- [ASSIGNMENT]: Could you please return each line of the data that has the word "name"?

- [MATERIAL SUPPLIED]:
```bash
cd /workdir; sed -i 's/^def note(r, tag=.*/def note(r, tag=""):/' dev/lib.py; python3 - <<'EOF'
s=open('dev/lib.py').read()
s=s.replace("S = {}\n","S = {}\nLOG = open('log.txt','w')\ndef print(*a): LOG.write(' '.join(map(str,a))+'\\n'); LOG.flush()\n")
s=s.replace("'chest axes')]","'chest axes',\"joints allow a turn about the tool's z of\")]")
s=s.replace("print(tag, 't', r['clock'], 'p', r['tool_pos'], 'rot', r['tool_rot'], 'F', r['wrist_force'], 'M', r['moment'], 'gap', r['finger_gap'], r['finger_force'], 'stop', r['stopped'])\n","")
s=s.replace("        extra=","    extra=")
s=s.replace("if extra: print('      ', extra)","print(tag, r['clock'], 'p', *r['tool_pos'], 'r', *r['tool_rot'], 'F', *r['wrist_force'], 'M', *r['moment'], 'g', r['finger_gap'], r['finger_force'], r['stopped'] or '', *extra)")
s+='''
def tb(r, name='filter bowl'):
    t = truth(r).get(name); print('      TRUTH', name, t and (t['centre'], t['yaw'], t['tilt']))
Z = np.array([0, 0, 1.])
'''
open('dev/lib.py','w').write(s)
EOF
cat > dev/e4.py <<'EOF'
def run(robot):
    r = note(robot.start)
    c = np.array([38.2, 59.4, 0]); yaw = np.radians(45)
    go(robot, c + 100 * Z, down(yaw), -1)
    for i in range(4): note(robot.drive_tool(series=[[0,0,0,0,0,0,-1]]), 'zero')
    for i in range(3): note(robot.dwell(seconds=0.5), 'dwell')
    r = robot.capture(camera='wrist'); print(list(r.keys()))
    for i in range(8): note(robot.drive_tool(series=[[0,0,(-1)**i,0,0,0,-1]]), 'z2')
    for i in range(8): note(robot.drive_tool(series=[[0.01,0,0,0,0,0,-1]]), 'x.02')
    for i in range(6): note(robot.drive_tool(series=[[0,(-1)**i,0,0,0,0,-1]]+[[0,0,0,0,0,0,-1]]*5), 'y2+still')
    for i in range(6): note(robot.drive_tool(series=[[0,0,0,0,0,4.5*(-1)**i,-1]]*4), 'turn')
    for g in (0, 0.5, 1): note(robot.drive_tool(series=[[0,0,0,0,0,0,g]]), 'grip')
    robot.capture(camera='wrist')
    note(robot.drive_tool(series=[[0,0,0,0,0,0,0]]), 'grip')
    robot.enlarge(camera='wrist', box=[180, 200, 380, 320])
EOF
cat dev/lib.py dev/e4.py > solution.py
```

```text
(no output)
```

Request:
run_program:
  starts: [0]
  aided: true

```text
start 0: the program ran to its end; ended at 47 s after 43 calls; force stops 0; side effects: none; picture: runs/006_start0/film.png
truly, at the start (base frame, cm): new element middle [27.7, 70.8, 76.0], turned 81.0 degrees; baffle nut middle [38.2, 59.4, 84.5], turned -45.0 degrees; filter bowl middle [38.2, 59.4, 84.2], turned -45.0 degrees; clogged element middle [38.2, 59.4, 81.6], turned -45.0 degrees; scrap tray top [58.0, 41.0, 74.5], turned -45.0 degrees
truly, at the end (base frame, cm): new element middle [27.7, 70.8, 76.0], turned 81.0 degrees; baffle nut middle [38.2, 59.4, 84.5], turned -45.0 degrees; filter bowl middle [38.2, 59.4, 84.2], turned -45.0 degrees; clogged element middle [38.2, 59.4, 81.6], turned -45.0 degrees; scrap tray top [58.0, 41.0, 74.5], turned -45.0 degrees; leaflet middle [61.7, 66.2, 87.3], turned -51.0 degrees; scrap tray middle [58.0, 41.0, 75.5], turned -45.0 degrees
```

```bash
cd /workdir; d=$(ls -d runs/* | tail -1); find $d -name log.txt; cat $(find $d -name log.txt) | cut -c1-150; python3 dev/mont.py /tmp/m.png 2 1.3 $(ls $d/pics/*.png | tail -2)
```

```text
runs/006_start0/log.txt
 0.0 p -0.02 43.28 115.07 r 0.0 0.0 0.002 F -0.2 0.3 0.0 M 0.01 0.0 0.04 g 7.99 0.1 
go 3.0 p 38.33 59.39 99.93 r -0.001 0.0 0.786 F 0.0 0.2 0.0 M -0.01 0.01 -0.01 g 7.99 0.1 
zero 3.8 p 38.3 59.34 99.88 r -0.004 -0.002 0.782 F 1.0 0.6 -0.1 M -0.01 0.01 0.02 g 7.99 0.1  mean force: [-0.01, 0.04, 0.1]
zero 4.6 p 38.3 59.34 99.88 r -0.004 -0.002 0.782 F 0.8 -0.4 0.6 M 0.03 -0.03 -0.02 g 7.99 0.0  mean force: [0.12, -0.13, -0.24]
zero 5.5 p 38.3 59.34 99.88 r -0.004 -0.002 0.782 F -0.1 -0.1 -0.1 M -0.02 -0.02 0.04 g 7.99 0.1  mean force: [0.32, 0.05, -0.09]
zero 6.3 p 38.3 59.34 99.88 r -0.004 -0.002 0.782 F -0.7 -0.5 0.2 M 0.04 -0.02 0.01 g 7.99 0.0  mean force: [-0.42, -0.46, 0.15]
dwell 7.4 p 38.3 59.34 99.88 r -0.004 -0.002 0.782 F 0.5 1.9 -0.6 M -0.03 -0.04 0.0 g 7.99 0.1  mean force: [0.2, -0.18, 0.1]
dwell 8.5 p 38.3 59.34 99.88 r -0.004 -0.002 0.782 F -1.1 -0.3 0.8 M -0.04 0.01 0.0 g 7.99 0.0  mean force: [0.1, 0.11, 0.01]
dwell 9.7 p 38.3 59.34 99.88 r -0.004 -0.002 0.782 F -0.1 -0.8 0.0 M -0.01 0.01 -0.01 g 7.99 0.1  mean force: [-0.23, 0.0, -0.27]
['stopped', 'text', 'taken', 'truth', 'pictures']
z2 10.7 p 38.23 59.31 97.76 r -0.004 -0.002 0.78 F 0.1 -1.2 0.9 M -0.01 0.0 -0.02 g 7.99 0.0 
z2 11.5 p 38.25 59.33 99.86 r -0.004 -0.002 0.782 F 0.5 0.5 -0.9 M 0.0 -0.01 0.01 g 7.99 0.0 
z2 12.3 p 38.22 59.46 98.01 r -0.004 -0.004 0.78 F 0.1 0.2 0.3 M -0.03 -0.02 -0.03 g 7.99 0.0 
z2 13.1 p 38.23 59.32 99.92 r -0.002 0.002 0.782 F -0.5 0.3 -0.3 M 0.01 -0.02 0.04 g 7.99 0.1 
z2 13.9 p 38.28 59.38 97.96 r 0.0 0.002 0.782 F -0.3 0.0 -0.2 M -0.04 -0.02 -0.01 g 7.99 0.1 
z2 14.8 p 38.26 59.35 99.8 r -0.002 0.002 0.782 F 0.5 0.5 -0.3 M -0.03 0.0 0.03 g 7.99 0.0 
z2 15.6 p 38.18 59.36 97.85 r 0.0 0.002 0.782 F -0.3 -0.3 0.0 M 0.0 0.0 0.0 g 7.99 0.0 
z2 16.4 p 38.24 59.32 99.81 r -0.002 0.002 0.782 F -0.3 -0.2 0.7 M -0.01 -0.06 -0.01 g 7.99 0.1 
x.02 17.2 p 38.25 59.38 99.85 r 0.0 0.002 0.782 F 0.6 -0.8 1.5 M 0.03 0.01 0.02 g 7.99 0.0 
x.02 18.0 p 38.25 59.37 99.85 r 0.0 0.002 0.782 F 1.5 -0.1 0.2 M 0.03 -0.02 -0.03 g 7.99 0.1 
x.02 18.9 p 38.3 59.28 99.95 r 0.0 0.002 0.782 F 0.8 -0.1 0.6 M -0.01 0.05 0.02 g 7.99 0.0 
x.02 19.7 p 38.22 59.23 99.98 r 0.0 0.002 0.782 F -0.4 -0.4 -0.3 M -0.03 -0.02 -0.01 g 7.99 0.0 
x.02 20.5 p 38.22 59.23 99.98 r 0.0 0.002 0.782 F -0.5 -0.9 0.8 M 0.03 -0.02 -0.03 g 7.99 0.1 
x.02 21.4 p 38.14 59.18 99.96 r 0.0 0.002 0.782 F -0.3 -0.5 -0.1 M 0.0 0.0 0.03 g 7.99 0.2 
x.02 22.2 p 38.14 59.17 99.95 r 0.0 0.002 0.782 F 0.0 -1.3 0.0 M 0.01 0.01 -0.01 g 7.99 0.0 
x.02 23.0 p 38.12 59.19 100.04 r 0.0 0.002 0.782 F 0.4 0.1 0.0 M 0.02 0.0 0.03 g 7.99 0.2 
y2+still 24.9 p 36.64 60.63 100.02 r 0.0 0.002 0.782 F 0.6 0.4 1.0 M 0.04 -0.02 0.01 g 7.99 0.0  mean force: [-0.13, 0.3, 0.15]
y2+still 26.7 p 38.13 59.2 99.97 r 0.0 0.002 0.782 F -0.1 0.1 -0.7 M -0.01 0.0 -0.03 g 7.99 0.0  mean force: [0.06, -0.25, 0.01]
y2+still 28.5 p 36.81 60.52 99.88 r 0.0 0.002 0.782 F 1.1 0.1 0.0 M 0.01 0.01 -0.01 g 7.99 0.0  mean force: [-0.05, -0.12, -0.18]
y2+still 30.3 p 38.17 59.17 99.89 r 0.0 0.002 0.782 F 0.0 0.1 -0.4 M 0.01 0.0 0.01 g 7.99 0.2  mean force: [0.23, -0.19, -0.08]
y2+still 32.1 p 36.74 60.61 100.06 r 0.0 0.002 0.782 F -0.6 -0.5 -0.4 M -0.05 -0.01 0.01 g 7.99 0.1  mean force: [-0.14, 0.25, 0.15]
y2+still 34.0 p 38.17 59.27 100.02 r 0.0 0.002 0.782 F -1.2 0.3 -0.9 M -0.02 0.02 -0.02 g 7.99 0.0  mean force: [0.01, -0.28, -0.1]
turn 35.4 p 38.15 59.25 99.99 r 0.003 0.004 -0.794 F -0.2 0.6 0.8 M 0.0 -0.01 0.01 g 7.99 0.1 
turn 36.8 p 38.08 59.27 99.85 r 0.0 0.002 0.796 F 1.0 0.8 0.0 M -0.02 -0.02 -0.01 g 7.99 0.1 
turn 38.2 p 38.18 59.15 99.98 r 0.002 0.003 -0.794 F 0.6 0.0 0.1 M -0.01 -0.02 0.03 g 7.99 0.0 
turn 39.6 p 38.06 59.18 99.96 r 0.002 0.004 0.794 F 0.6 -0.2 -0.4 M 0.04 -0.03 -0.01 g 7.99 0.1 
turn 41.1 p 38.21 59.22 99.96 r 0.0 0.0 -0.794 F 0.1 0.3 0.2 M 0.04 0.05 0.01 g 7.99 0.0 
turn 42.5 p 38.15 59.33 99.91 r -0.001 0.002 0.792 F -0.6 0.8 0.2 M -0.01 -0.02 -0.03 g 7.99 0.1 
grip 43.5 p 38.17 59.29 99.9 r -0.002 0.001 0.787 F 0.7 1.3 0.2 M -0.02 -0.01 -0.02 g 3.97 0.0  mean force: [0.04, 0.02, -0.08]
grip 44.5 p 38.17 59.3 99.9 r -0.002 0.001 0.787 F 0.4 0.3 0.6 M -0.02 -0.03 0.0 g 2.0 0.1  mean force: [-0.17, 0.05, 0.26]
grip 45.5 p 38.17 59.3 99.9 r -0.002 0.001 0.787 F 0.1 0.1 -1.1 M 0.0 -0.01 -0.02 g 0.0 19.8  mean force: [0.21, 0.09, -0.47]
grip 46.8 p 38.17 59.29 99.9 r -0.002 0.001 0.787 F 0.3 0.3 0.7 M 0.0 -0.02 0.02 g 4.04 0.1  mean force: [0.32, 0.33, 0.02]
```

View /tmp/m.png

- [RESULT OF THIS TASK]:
def tb(r, name='filter bowl'):
    t = truth(r).get(name); print('      TRUTH', name, t and (t['centre'], t['yaw'], t['tilt']))
cd /workdir; d=$(ls -d runs/* | tail -1); find $d -name log.txt; cat $(find $d -name log.txt) | cut -c1-150; python3 dev/mont.py /tmp/m.png 2 1.3 $(ls $d/pics/*.png | tail -2)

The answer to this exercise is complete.